Он смотрит в мои бумаги, переворачивает страницу, еще одну, хмурится. Его глаза бегают из стороны в сторону, пока он читает. Он поворачивается к Подбородку.

– Здесь всегда применяют такой уровень седации?

– К этой пациентке – да, – произносит она с придыханием. Я ей не нравлюсь. Никому из них я не нравлюсь, потому что пыталась убить Уомака, а может, потому что мне это не удалось.

– Тогда остается только удивляться, как пациентка стоит без посторонней помощи, про память я уже молчу.

– У этой кошмары начнутся, доктор, если мы не дадим ей достаточно лекарств.

– Ясно. – Доктор поворачивается ко мне. – Что ж, уменьшим дозу и посмотрим, что из этого выйдет. – Он достает из кармана книгу и протягивает мне. Это тетрадь с цветами на обложке. Она новая и чистая, и никто в ней еще не писал. – Я бы хотел, чтобы вы записали все, что помните о своем прошлом, – абсолютно все. Может пригодиться даже самая незначительная деталь.

Он и понятия не имеет, как легко мысли вылетают у меня из головы, но я все равно киваю.

– Держите тетрадь при себе, чтобы она всегда была под рукой на случай, если вдруг что-то вспомнится.
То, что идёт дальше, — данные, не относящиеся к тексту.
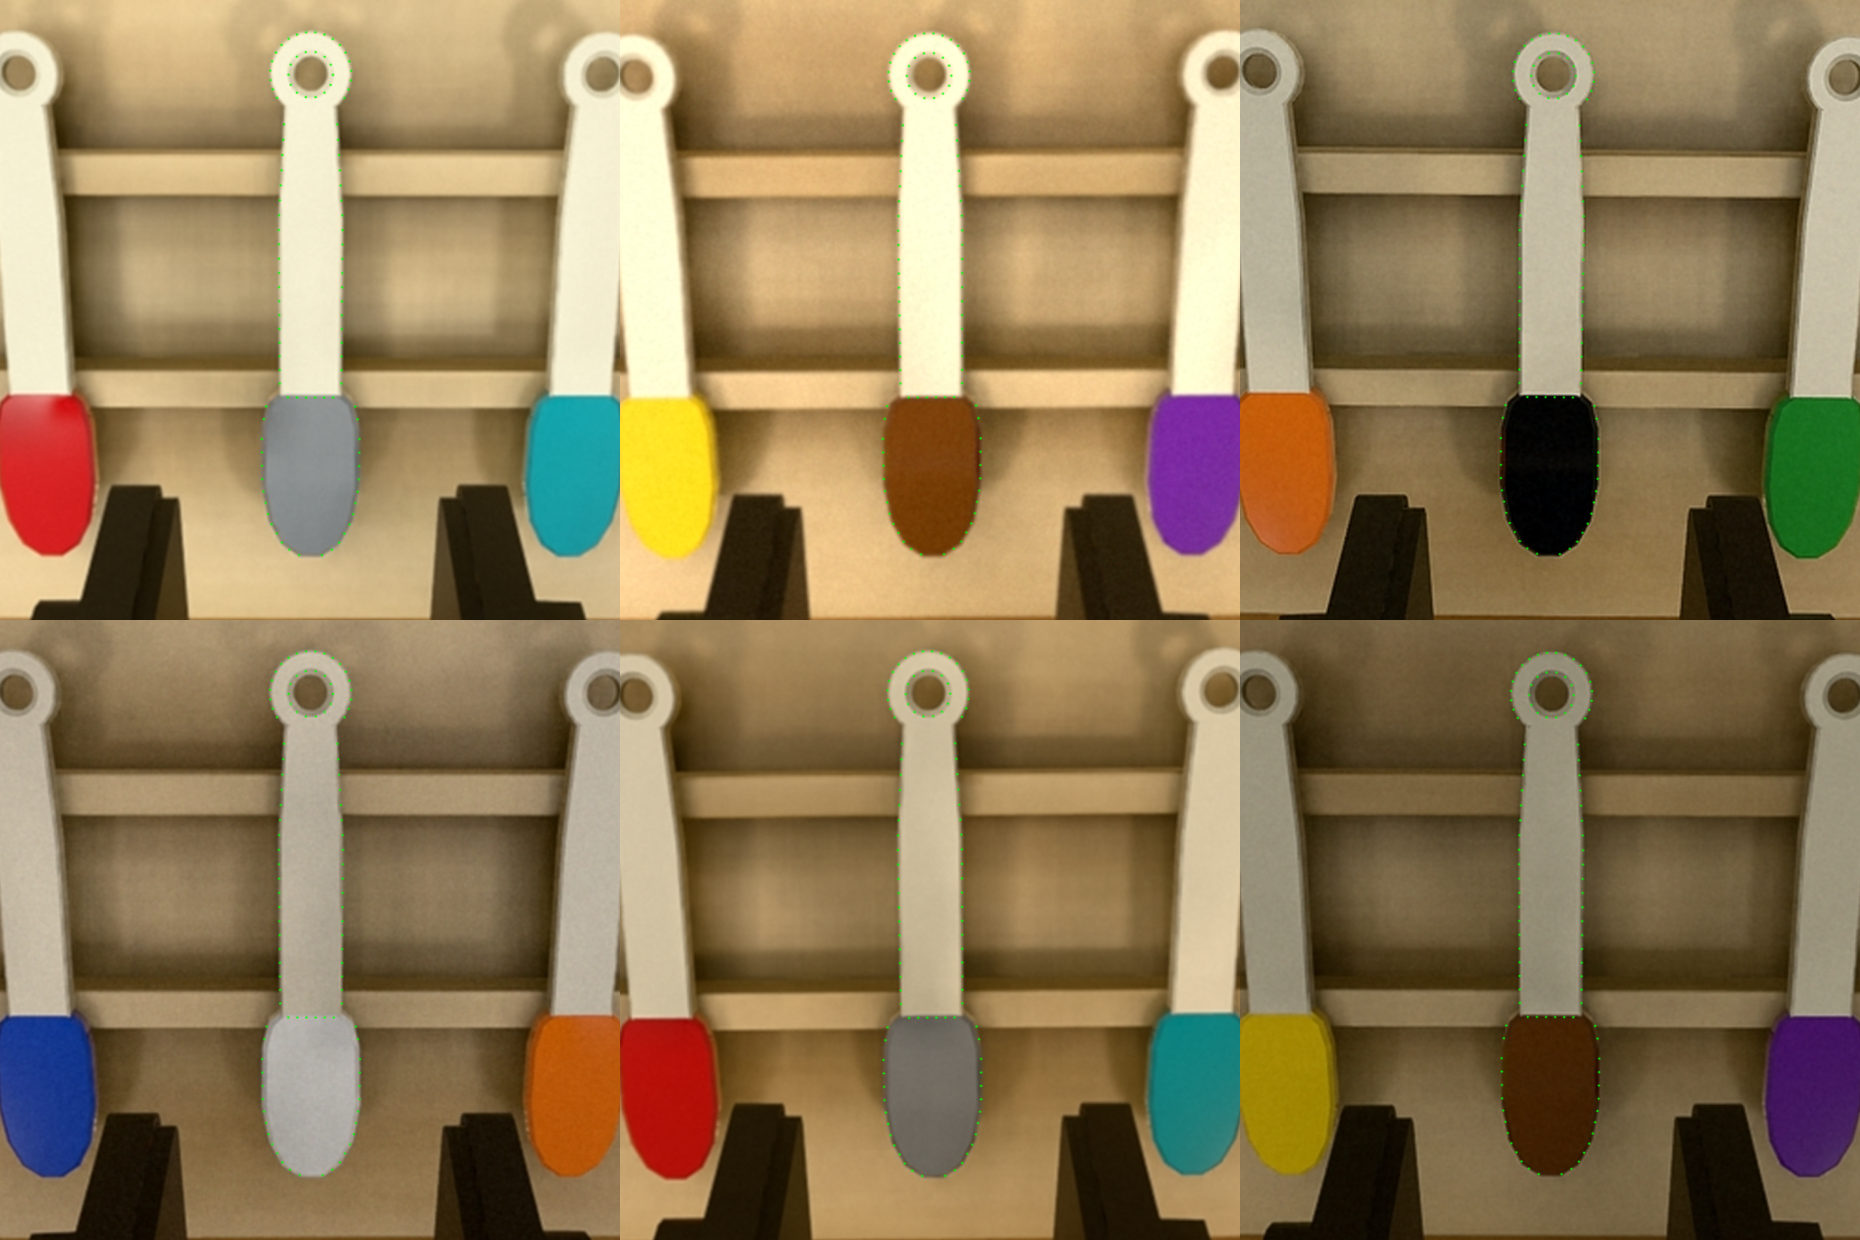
И передает мне наточенный карандаш. Мне не удается скрыть удивление – обычно острые предметы под запретом. Я перевожу взгляд на Подбородок. Она тоже это заметила, но ничего не говорит из страха возразить доктору. Я прикрываю карандаш тетрадью, пряча подальше от чужих глаз. Может, она и забудет о нем.

Доктор хмурится.

– Вы умеете писать?

– Мой отец был учителем.

– Вы помните своего отца? – вырывается у него.

– Нет. – Не знаю, почему это сказала. Откуда вообще взялись эти слова? – Может быть, это неправда.

Он поджимает губы.

– И все же хотел бы узнать, что вы помните о прошлом, будь то правда или нет.

– Я не могу ничего вспомнить.

Он обводит комнату взглядом и слабо улыбается.

– На вашем месте я бы не был так в этом уверен. – Он еще раз смотрит вокруг себя и перестает улыбаться. – Можете лечь и закрыть глаза?

Я делаю, как он говорит. Эти врачи всегда выдумывают какие-нибудь уловки, чтобы заставить меня признаться в преступлениях, о которых я ничего не помню. Что бы я ни совершила, все это уже в прошлом. Его уже поглотила тьма, порожденная гниющими в моей голове секретами. Ничего им не удастся найти, как бы они ни старались. Даже лучшим врачам не под силу найти то, чего уже нет.

– Расслабьтесь, Мэри, и разожмите руки.

– Мод, – говорю я. – Меня зовут Мод.

Слышно, как ручка скребет по бумаге.

– Ну вот, уже неплохое начало, – произносит он. И я думаю, как же это просто. Будто семечки щелкать. – Дышите глубоко. Расслабьтесь.

Мои пальцы оцепенели и отказываются слушаться. Я медленно разжимаю их.

– Представьте, что вы в безопасном и красивом месте, и постарайтесь вообразить его.

Боярышник. Боярышник и стоячая вода в кромешной ночи.

– Представьте, что гуляете там, вы в безопасности.

Гуляю? По болоту? Ночью?

– Все спокойно, – говорит он. – Ничто не может вам навредить.

Кто-то кричит в коридоре. От шагов дрожит пол. Вибрация доходит и до моей кровати.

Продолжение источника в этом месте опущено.